The Logic Behind Obama's Controversial Syria Solution

Richard Hanania

Tulsi Gabbard and Hillary Clinton have recently been trading shots over the question of regime change. The former Democratic candidate for president supported the Iraq War, convinced President Barack Obama to bomb Muammar el-Qaddafi’s Libya, and remains committed to the idea that overthrowing foreign governments should be a regular part of American foreign policy.

Few among establishment politicians and thinkers still defend the wars in Iraq and Libya. Nonetheless, interventionists have adopted a strange talking point. If Iraq and Libya show the dangers of regime change, they argue, then the war in Syria shows the dangers of inaction.

For example, Trump’s tenuous decision to pull out of Syria led many on the right to point the finger at Obama. According to Fox News pundit Buck Sexton, “[a]round 500,000 human beings were killed in Syria while Barack Obama was president and leading for a ‘political settlement’ to that civil war.” War hawks like Republican Senators Lindsay Graham and the late John McCain have similarly pointed to what they call Obama’s “moral failure” that resulted from his refusal to act.
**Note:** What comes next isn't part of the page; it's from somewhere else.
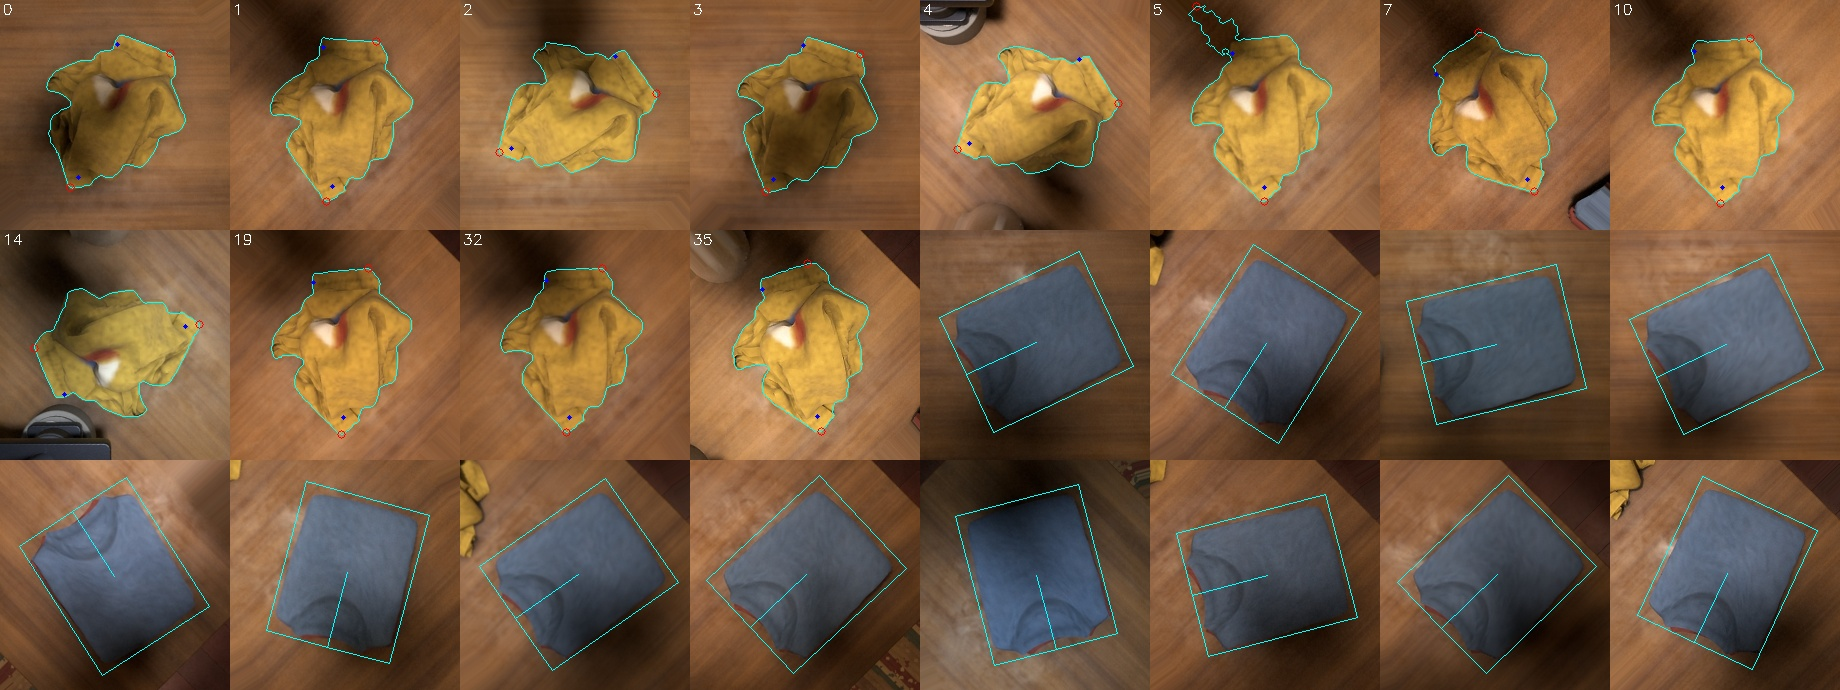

On the left, Shadi Hamid, of The Brookings Institution, recently argued that the “failure to confront Assad” was the “original sin” of the Obama administration.

Such discussions tend to take a simplified, moralistic view of the world. Bad governments do bad things because they are run by bad people. They can only be stopped through moral courage on the part of American leaders. If you care about innocent people being slaughtered, then you need to favor greater intervention abroad to remove evil governments, at least under certain circumstances.

International relations are rarely that simple. In this case, the interventionist narrative in Syria flies in the face of both the academic study of the causes of mass killing and the facts of American involvement. Indeed, a closer look shows that it was American intervention in Syria that, despite the intentions of decisionmakers, amounted to a policy almost tailor-made to create a greater likelihood of such atrocities.